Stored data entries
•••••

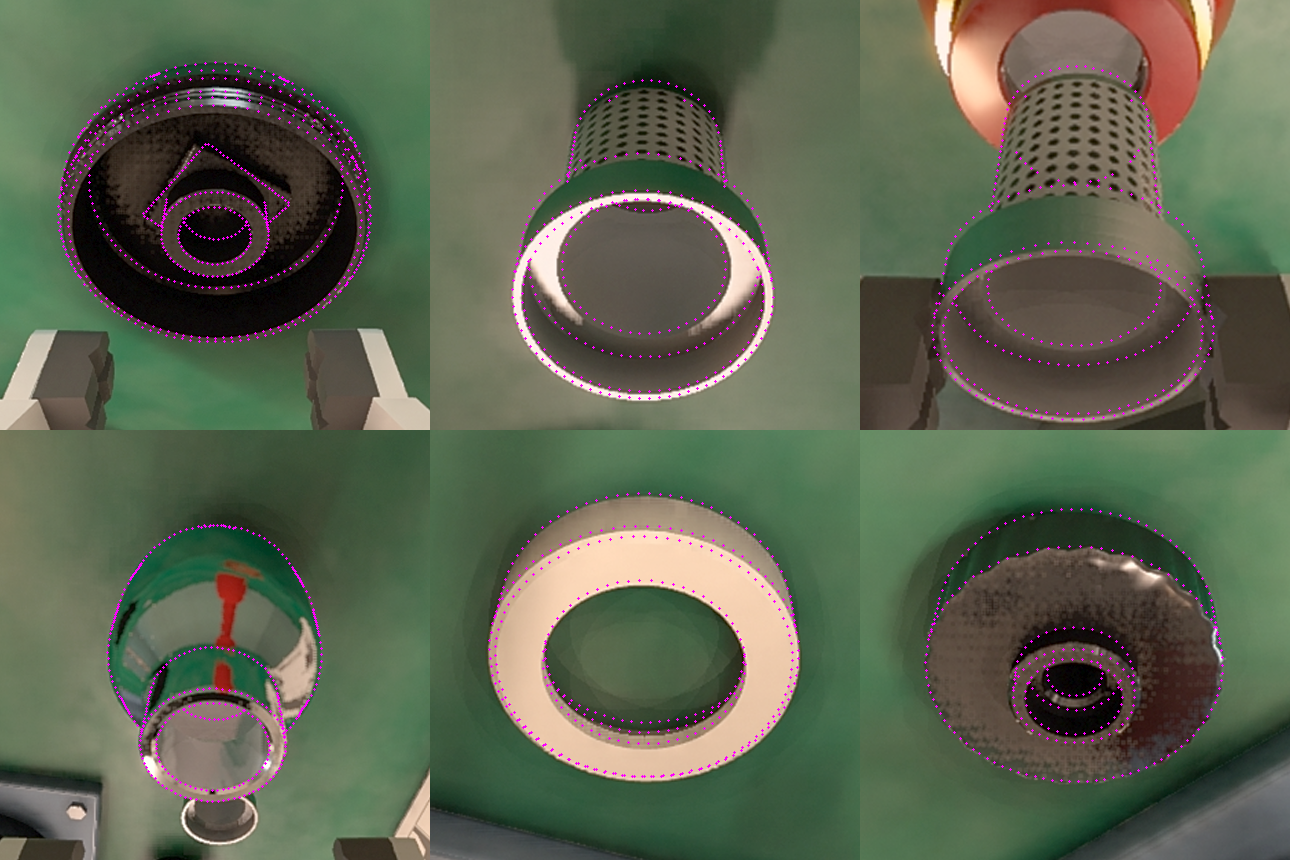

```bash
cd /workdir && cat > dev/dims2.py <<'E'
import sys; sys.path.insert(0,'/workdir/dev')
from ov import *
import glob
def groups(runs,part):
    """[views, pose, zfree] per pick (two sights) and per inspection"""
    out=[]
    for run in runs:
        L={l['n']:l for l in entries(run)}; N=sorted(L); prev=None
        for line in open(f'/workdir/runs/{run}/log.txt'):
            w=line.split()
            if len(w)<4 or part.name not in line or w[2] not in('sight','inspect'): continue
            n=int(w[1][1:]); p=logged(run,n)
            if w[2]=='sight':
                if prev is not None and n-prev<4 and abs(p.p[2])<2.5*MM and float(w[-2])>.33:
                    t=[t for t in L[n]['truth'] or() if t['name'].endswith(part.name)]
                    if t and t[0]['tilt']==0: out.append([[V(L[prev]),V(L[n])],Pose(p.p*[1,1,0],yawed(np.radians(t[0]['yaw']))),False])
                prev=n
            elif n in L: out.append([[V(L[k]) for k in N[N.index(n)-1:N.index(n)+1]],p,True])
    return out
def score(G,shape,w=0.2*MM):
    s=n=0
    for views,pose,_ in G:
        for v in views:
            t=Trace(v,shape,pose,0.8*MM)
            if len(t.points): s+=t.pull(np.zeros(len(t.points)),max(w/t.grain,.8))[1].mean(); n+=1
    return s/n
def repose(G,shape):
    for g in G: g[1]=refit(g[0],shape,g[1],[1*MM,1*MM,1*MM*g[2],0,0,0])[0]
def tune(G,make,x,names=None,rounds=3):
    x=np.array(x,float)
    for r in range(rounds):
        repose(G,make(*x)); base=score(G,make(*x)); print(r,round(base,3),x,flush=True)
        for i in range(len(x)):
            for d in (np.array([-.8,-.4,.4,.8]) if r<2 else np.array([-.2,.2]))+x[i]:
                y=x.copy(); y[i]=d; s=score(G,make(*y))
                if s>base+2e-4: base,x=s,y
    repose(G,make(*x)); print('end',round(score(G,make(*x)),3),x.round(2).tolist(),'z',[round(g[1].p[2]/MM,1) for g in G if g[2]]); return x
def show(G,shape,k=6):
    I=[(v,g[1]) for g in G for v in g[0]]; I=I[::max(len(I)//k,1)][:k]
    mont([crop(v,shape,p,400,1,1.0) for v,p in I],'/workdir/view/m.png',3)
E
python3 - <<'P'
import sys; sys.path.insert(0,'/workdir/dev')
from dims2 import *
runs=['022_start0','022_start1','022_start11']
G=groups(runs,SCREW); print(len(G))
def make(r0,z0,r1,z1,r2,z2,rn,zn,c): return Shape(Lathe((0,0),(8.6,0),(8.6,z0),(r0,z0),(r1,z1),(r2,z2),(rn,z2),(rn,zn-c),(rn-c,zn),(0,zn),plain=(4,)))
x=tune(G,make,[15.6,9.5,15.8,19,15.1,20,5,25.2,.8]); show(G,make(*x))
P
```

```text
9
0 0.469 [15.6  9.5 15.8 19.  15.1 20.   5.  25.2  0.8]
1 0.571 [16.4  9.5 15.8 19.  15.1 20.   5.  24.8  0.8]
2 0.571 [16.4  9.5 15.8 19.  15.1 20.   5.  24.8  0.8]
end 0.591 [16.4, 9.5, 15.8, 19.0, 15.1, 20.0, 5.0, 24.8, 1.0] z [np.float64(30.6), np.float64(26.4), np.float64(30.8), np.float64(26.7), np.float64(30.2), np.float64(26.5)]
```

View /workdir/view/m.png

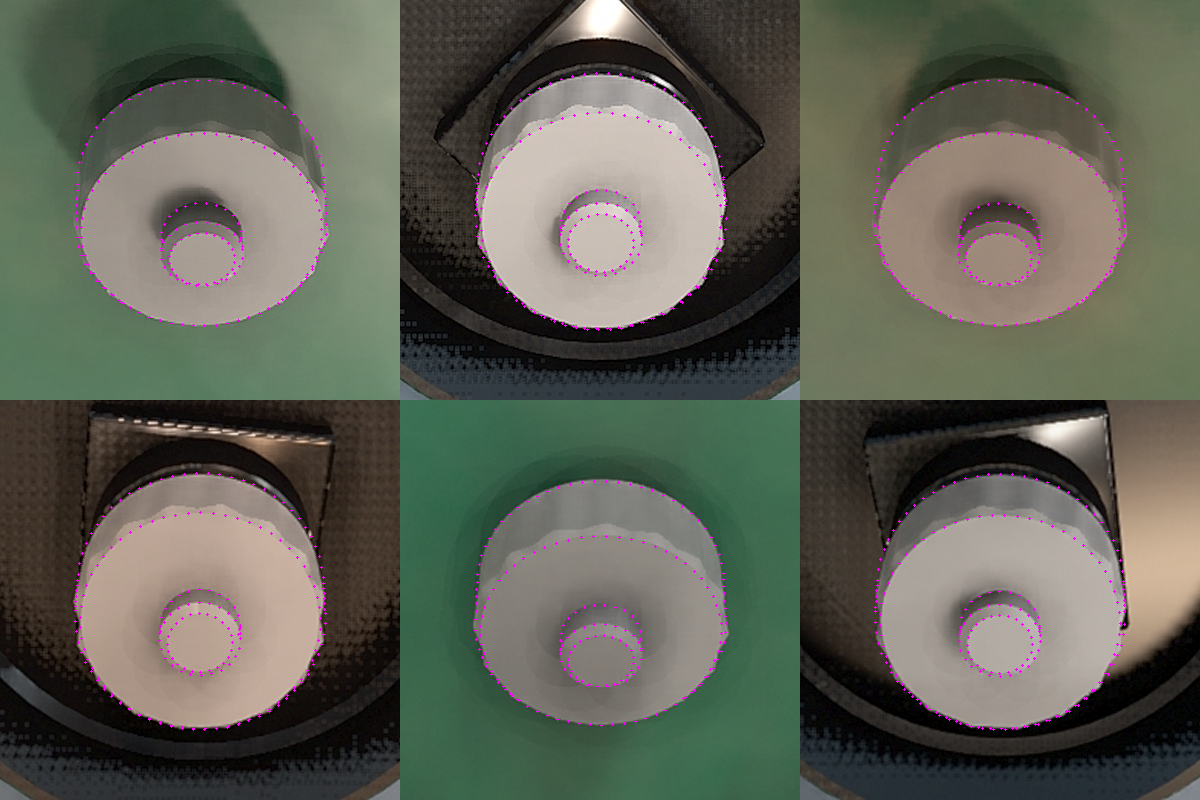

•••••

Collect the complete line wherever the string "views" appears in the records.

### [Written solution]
    """[views, pose, zfree] per pick (two sights) and per inspection"""
    for views,pose,_ in G:
        for v in views:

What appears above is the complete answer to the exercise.